On peut se demander dans quelle mesure ces commissions des pêches peuvent, telles qu'elles sont organisées, remplir leur mandat. Le premier point concerne leur couverture. Comme nous l'avons déjà expliqué, il existe des commissions dont le principal mandat est limité à une espèce ou un petit groupe d'espèces. Ces commissions spécifiques jouent un rôle capital dans la conservation d'espèces qui sont souvent des prédateurs supérieurs particulièrement vulnérables à l'exploitation humaine.

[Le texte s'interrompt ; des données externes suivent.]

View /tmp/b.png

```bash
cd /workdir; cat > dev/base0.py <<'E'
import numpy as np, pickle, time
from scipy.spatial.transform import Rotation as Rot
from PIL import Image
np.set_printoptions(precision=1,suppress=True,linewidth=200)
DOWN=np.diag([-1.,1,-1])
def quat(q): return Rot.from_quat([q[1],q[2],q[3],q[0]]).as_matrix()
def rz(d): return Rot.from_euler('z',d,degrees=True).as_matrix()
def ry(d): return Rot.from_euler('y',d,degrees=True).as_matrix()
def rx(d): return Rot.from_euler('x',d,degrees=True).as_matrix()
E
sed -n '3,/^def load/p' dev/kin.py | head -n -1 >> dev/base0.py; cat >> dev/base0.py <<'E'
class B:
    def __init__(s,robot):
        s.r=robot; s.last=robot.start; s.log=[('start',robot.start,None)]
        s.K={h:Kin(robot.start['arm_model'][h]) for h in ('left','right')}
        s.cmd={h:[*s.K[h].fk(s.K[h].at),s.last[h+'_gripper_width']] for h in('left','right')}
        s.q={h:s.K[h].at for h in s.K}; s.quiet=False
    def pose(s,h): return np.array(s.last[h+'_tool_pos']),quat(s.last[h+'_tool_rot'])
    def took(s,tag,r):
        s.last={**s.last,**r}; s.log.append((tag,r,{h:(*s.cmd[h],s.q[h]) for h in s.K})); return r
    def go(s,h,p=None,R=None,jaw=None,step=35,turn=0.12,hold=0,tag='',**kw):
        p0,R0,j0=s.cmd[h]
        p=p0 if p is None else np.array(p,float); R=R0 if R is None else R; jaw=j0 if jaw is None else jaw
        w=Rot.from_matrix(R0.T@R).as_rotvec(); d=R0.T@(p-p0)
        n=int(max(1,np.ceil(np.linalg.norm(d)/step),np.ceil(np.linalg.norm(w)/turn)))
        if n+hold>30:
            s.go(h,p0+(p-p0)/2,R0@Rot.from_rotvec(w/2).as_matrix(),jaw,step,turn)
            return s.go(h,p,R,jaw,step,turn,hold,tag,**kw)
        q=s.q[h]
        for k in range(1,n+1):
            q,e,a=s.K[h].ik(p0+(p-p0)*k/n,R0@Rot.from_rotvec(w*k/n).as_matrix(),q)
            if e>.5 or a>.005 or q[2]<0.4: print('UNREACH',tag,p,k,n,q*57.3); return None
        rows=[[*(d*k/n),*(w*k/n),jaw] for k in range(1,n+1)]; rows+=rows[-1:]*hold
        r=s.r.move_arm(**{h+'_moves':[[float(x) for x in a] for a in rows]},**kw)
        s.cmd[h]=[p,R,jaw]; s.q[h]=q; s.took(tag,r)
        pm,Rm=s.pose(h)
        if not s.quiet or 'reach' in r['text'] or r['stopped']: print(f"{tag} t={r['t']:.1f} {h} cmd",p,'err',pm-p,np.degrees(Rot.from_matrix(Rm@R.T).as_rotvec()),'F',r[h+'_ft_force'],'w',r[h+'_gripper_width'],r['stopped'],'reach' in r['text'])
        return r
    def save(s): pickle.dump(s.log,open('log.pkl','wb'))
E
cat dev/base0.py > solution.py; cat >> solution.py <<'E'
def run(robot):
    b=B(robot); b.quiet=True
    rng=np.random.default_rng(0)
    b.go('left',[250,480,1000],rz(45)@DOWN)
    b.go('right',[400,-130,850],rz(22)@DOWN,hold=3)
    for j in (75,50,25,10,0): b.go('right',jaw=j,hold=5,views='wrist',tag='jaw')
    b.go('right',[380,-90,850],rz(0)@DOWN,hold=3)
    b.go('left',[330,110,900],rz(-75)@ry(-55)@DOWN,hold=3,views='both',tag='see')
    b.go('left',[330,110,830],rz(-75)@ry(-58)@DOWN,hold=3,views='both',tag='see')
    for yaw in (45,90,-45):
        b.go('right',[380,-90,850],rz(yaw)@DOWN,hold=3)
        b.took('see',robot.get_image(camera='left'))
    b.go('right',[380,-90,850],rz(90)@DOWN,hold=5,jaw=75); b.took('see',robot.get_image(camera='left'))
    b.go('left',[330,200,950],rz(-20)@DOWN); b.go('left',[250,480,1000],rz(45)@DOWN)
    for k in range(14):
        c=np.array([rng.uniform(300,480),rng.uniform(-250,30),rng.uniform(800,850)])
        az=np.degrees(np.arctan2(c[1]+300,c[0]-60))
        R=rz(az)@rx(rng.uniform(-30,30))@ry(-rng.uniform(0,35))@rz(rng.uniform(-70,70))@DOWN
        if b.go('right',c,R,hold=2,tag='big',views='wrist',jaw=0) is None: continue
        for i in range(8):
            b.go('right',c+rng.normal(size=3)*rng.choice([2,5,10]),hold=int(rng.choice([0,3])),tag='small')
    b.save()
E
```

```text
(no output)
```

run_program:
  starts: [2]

Savini (1991) et Marashi (1993) donnent plus de détails sur les commissions des pêches mais dans le court résumé qui suit, nous aborderons d'abord les commissions qui s'occupent des ressources halieutiques en général, habituellement dans une région océanique donnée. A l'heure actuelle, la couverture géographique par ces commissions “généralistes” est relativement complète. Les principales exceptions sont la zone statistique FAO 18 (Arctique), l'ouest de la zone 61 (Pacifique Nord-Ouest), la zone 77 (Pacifique Centre-Est), la zone 41 (Atlantique SudOuest - autrefois couverte par la CARPAS, inactive depuis de nombreuses années) et la zone 47 (Atlantique Sud-Est, autrefois couverte par la CIPASE, maintenant dissoute). Il existe d'autres lacunes évidentes: la zone 71 (Pacifique Centre-Ouest; le Sud de la mer de Chine est cependant pris en compte par un comité de la CIPP, organisme dont les limites géographiques ne sont pas spécifiées), la partie sud de la zone 81 (Pacifique Sud-Ouest) et la mer Noire (autrefois partiellement couverte par la Commission des pêches de la mer Noire - maintenant inactive - et par le CGPM, les deux organismes n'ayant pas l'adhésion de tous les Etats riverains). Des commissions ou des organismes consultatifs ont été proposés ou nouvellement créés (par ex., la PICES, créée pour le Nord Pacifique sur le modèle du CIEM) et, la redéfinition et l'extension du rôle de commissions existantes (par ex. la Commission indo-pacifique des pêches) sont en cours de discussion. Des regroupements multinationaux comme l'Union européenne (UE) pour la mer du Nord et les zones adjacentes, l'Organisme des pêches du Forum (FFA) pour le Pacifique Sud, le Centre de développement des pêches de l'Asie du Sud-Est (SEAFDEC), le Secrétariat de la Communauté des Caraïbes (CARICOM) et l'Organisation des Etats des Caraïbes Orientales (OECO), remplissent efficacement certaines des fonctions dévolues aux commissions des pêches, dans les zones comprises dans les ZEE de leurs Etats membres.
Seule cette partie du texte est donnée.